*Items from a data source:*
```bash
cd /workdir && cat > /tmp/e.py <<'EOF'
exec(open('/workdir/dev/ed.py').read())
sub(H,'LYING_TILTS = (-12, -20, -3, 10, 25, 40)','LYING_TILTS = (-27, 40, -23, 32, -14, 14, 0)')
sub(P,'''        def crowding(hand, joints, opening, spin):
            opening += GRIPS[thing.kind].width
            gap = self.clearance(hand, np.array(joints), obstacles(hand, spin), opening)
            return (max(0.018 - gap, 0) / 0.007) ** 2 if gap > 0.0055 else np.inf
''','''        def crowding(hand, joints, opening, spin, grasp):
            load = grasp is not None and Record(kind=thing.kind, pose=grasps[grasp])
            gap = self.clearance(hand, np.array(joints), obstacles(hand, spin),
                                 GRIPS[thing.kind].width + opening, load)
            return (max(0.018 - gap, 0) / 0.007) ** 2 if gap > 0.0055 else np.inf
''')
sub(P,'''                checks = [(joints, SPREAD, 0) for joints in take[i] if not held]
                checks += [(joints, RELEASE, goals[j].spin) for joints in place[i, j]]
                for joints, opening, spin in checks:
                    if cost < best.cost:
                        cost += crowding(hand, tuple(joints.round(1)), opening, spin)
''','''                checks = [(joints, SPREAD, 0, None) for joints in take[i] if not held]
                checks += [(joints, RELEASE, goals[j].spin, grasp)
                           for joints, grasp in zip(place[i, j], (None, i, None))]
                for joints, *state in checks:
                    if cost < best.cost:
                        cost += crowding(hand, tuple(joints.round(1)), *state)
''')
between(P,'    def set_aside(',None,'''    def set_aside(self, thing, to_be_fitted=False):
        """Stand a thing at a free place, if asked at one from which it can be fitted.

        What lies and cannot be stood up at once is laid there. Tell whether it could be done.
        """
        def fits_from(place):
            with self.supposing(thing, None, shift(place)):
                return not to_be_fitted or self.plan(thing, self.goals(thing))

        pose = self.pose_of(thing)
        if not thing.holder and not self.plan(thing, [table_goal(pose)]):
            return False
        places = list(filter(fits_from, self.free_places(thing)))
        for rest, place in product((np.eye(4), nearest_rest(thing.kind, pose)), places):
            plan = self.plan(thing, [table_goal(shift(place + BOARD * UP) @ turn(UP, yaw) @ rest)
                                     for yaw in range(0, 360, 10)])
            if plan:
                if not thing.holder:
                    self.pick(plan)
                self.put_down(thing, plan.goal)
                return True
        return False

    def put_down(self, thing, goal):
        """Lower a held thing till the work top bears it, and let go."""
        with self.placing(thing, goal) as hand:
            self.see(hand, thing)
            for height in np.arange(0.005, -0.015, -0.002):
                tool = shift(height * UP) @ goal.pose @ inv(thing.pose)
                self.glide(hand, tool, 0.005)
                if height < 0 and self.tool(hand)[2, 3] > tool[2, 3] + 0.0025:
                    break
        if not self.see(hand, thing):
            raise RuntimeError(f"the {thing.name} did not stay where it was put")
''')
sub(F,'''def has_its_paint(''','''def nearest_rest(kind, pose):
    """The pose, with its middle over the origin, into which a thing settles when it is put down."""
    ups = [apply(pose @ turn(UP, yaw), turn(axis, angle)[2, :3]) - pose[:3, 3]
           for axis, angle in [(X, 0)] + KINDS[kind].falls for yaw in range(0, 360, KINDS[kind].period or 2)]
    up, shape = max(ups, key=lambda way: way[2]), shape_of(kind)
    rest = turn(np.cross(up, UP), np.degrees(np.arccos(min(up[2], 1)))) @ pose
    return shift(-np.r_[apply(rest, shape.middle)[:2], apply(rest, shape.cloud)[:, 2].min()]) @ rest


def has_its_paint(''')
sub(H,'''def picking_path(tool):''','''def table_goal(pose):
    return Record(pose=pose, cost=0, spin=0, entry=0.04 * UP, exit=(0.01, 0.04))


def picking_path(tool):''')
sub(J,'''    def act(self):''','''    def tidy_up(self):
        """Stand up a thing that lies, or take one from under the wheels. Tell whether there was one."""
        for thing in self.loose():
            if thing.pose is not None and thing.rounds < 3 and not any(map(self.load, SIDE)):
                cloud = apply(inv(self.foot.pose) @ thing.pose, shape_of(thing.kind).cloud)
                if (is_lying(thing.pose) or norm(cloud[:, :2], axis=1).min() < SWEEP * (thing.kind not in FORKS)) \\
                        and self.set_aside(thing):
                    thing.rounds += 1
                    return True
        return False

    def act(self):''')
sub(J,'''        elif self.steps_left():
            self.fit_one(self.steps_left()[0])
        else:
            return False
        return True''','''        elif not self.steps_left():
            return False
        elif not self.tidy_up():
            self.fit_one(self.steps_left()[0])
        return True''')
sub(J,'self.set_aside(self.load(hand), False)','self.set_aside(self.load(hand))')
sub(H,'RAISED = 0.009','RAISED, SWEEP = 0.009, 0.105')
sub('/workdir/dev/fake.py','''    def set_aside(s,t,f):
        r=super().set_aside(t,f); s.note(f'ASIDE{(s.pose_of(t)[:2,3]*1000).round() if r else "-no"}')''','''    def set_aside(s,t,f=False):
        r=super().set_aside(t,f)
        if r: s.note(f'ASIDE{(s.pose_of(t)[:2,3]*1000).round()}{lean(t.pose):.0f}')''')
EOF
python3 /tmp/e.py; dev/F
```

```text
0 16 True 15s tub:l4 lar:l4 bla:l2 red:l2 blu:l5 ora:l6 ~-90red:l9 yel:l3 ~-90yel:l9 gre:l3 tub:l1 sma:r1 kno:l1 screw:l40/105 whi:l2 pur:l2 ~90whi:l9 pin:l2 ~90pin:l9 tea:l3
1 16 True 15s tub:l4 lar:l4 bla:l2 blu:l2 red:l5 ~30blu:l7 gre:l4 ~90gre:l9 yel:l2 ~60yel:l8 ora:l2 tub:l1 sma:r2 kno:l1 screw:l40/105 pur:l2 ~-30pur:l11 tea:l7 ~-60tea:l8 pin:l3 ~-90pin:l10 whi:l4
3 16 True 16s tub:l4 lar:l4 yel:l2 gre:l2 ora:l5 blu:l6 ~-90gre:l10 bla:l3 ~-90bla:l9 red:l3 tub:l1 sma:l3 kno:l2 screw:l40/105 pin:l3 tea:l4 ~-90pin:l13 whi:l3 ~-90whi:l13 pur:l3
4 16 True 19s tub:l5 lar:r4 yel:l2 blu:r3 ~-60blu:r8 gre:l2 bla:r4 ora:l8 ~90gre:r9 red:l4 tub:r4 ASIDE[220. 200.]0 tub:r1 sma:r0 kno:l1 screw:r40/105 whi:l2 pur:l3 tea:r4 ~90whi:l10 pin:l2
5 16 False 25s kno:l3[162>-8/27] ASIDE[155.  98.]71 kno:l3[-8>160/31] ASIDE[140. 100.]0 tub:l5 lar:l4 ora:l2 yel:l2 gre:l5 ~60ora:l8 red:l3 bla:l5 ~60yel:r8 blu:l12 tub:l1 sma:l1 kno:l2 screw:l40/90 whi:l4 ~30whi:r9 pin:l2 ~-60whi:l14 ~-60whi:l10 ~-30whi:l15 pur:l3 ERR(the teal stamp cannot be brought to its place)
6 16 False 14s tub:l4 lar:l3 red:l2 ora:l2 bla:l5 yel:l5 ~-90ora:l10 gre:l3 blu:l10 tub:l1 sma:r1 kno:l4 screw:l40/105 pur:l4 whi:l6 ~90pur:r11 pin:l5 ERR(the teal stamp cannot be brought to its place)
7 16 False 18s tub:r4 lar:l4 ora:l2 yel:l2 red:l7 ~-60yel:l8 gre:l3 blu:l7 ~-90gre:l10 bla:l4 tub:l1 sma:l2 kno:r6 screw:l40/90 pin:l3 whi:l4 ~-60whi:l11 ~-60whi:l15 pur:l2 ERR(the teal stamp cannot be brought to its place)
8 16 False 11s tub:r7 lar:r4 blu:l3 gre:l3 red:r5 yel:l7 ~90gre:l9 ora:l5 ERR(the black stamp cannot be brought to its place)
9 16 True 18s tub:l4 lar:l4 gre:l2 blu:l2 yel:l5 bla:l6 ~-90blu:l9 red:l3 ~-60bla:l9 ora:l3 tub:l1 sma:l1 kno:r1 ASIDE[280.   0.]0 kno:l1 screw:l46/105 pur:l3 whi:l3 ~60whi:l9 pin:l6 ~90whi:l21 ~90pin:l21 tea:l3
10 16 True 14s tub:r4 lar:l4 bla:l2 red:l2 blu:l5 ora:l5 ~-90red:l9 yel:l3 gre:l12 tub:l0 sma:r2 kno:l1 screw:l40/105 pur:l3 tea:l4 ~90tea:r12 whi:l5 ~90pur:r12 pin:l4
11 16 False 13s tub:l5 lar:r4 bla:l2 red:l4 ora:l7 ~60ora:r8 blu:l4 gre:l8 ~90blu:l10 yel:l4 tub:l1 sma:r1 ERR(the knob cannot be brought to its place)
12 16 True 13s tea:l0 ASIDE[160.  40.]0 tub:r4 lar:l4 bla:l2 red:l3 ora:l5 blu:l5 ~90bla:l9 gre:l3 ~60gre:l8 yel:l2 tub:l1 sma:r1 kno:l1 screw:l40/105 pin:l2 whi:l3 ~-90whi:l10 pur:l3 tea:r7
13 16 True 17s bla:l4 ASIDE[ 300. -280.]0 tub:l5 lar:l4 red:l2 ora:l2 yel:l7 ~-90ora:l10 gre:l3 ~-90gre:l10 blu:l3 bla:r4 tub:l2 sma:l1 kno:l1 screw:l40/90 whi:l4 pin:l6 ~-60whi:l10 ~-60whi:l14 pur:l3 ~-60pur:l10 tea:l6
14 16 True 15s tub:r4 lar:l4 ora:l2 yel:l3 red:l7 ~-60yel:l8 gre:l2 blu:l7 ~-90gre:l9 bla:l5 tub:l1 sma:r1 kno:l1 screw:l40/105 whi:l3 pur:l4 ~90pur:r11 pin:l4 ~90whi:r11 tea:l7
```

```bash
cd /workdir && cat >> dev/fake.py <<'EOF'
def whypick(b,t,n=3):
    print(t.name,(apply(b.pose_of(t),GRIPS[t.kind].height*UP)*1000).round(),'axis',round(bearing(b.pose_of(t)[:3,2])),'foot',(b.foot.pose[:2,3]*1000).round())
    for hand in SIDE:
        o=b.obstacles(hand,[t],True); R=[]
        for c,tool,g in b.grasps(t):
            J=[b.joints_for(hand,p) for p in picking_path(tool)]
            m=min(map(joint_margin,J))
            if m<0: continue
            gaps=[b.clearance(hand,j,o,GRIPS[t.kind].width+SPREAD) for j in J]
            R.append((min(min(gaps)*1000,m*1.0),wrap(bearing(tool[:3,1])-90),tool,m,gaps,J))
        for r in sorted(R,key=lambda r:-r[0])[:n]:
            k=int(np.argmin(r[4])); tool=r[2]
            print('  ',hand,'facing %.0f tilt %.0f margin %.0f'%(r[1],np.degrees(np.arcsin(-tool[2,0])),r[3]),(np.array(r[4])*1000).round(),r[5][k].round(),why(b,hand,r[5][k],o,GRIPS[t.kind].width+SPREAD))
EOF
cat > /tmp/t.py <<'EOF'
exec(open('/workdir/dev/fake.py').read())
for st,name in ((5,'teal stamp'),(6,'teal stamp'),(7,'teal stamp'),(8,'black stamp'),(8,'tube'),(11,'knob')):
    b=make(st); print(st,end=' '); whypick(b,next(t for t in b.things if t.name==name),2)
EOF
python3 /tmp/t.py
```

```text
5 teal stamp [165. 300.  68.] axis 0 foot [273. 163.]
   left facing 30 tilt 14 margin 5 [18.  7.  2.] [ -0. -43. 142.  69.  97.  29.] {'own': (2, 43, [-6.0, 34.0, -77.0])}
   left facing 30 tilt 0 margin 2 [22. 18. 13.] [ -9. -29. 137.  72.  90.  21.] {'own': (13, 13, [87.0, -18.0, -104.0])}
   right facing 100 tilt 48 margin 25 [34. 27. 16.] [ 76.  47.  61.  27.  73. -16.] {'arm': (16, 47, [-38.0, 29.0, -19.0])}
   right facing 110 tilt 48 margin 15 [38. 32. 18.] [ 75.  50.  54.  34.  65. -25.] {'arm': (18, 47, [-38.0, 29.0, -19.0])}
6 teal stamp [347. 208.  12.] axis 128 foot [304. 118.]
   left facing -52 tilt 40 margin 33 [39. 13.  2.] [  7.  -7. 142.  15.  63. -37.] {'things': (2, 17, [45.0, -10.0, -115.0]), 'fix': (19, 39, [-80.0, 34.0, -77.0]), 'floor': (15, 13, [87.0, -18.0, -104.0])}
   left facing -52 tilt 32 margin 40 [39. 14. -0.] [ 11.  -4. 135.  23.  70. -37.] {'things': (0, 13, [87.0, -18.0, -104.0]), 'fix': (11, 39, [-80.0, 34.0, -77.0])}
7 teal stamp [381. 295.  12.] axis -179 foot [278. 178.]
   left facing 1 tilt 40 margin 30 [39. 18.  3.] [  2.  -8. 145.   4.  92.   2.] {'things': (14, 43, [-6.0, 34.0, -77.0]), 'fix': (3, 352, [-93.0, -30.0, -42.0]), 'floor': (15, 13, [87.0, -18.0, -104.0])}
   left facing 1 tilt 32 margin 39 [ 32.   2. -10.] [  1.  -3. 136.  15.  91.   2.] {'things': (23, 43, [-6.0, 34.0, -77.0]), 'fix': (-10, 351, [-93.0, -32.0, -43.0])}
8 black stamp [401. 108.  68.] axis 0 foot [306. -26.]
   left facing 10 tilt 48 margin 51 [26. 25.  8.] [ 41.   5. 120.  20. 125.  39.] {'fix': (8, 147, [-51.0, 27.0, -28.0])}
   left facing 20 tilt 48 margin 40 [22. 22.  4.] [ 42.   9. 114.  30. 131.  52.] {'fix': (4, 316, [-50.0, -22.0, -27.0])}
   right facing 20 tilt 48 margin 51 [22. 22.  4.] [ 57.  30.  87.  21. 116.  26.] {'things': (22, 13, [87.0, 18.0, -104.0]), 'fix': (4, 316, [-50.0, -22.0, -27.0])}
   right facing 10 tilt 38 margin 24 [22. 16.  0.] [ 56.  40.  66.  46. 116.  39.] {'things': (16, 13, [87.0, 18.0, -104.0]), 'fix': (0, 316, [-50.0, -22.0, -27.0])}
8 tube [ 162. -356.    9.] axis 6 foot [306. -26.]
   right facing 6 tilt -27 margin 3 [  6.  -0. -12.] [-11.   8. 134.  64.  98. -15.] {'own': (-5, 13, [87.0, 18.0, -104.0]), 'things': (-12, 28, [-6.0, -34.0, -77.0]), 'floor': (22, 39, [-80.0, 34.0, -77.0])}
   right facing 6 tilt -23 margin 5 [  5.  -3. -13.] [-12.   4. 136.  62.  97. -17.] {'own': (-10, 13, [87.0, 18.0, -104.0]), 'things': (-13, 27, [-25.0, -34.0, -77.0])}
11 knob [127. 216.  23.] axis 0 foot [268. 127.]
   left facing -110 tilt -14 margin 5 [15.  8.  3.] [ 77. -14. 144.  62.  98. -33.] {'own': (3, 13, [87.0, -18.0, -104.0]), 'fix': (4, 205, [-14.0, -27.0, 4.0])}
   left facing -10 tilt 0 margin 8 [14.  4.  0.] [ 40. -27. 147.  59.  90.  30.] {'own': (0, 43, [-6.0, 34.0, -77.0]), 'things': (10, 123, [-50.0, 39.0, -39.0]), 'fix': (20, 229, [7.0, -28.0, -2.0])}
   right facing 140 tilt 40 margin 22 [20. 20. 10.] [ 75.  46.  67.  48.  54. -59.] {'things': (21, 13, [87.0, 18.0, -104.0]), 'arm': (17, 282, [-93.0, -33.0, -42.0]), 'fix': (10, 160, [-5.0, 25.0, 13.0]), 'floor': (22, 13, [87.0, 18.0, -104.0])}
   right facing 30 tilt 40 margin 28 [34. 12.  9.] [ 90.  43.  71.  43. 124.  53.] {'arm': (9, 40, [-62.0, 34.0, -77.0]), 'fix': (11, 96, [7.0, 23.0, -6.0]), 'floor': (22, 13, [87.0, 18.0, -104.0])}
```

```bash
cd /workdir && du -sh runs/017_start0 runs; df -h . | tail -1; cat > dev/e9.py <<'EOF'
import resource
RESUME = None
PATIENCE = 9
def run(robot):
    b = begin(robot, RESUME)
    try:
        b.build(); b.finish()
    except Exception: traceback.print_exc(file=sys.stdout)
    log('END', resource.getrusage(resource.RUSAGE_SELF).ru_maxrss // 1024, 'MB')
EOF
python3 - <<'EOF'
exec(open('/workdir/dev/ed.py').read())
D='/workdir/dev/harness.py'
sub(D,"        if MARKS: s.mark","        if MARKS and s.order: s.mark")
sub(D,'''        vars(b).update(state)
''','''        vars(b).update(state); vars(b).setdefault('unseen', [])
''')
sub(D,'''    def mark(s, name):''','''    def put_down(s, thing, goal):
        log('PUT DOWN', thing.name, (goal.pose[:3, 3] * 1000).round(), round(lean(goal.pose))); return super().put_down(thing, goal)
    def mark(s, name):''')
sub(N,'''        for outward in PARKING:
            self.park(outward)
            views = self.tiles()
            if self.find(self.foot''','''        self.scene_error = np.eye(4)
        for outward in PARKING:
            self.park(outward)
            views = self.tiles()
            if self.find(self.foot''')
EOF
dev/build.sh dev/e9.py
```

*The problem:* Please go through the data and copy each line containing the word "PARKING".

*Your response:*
sub(N,'''        for outward in PARKING:
        for outward in PARKING:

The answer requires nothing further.